Ward’s constituency was added to the list two years ago and since then central office has demanded monthly updates about the number of leaflets and letters dispatched and doorsteps trodden. Clegg has already visited a number of times.
Ward drove his car around the constituency to demonstrate its diversity. He passed through the attractive cottages at the northern tip, before turning in to one of the most deprived estates in the country. Some of the houses lay deserted with huge metal plates hauled up over windows and doors. At others the gates had fallen off their hinges.
The estates gave way to Bradford Moor, where shops such as Sana Fabrics, Ahmed Foods, Nangla Furniture and Akbar’s lined the streets. In Bradford East half the children were on free school meals, there were five big working-class estates and in the poorest ward a child was five more times likely to die than in Ilkley, an affluent spa town outside the city, said Jeanette Sunderland, the leader of the Lib Dems on the local council and Ward’s campaign manager.
Sitting back into her chair in the campaign headquarters, she flung her hand up towards a map of the sausage-shaped constituency, colour-coded by deprivation. “That means poverty,” she said, sweeping her hand over the lower half of the map, which was red. “And no one lives up there,” she said, pointing to the smaller area of blue.
Behind Sunderland stood a flip chart on which were written four key policies for the Lib Dems. “We take the complex national messages and we explain why they matter to you in Bradford East,” she said. “The £10,000 personal income tax allowance will benefit everyone, while the mansion tax on homes worth more than £2m will hit no one. There are no millionaires in this constituency. There isn’t a house worth £1m, never mind £2m. And the pupil premium to target the most deprived school students will bring in £12m.”
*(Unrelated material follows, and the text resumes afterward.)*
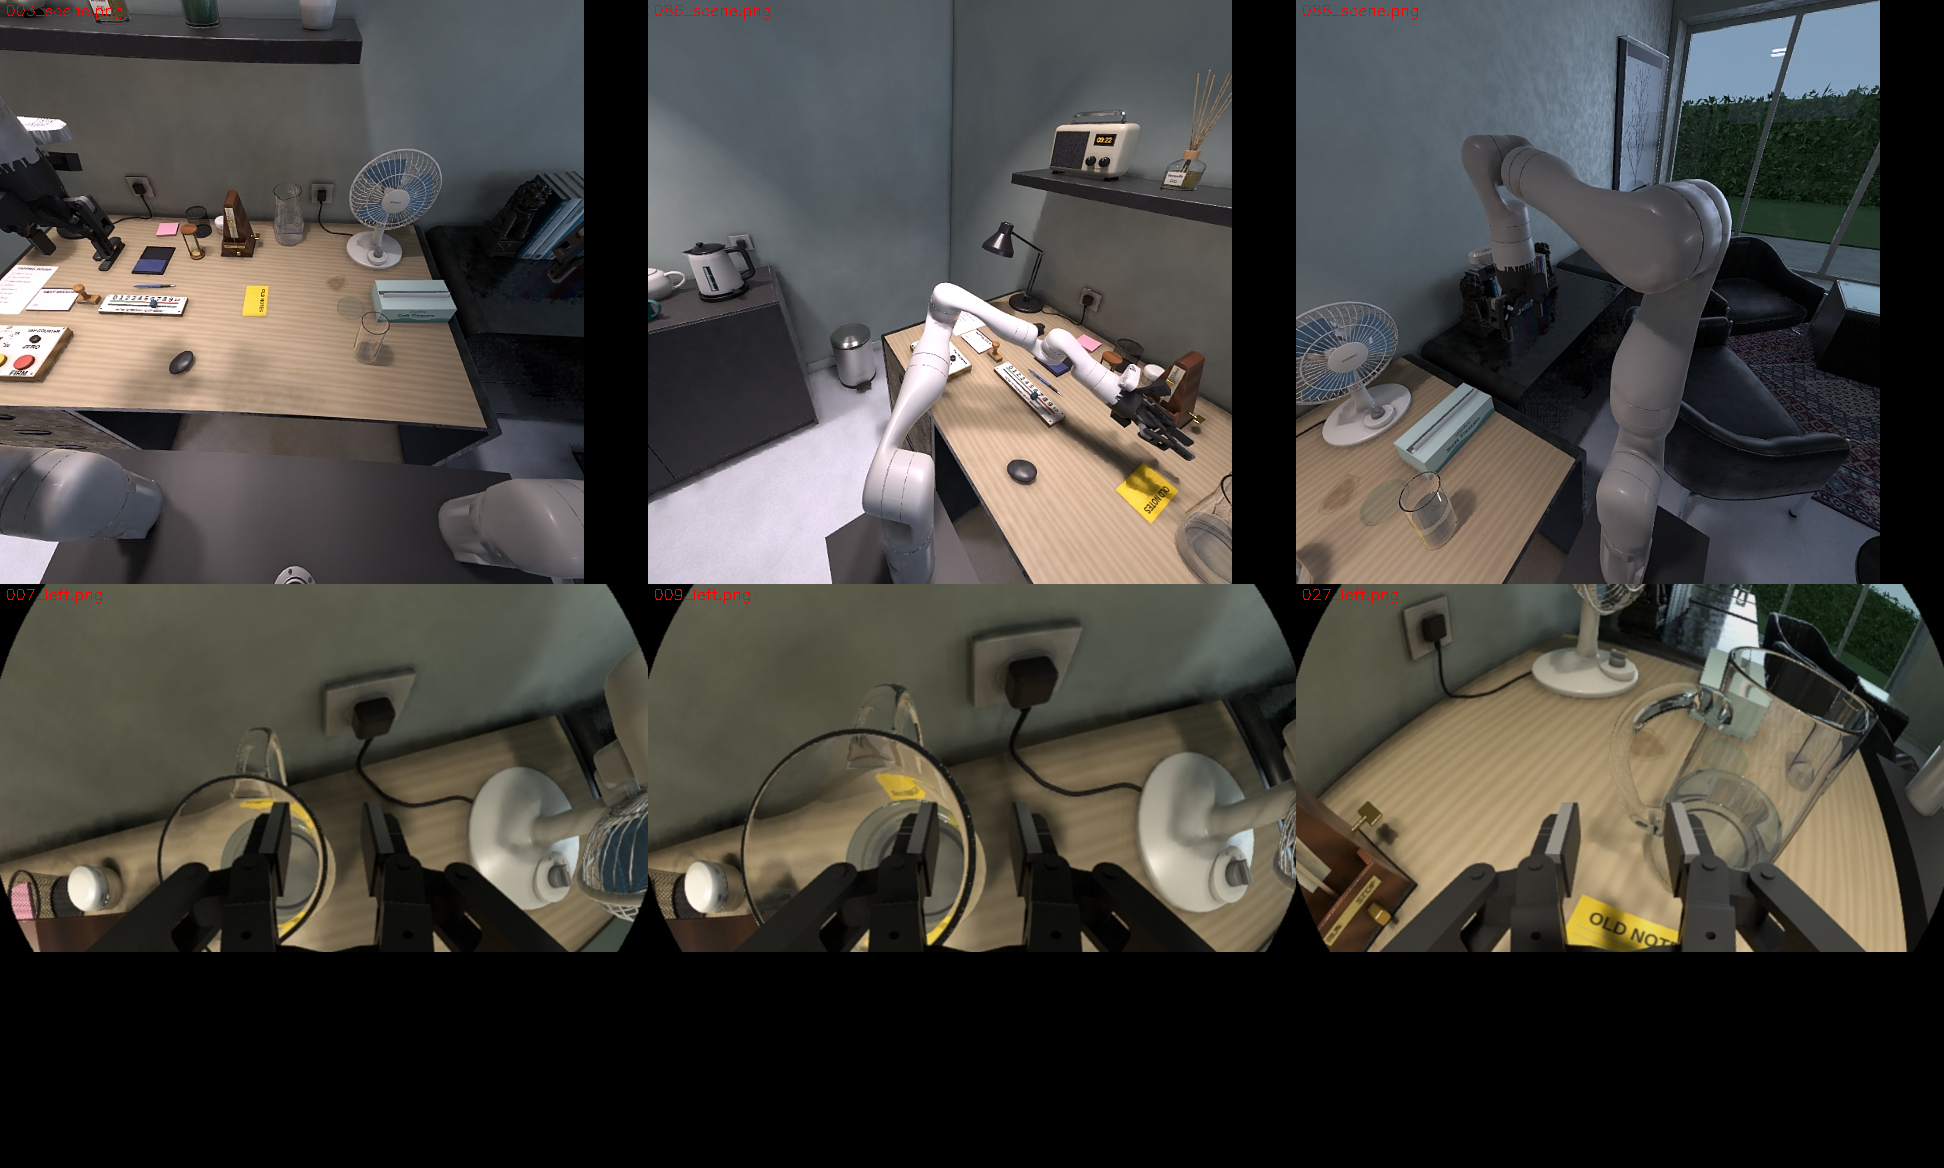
Here too, leaflets are being printed in the thousands. And it is an example of another way that the Lib Dems target areas – starting with a council seat, then another, until they have a ward, then two, then more. Finally, as is now the case in Bradford East, they throw all their energy into securing an MP.
Here too there is leaflet after leaflet reminding voters that there is one party that can’t win: this time, it’s the Tories.
Both Sunderland and Ward rejected the claim that the Lib Dems changed their message to suit the town. Sunderland said it was about talking about the parts of the message that were relevant . “In Little Horton ward in Bradford there is no point talking about tax – most are on benefits,” she said. Electoral reform was a non-issue in Bradford, especially for families where the decision was whether to eat or warm their houses.
Ward claimed disillusionment was rife in Bradford East. To prove his point promised that the first person he asked would not know the name of their local MP. He was right. “I haven’t got a clue,” she said in a strong local accent, laughing. Mubarak Khan, a 42-year-old taxi driver, said he had always backed Labour but now wouldn’t bother voting at all. “They promise and don’t deliver – on education, health, transport, even policing. I won’t be voting.”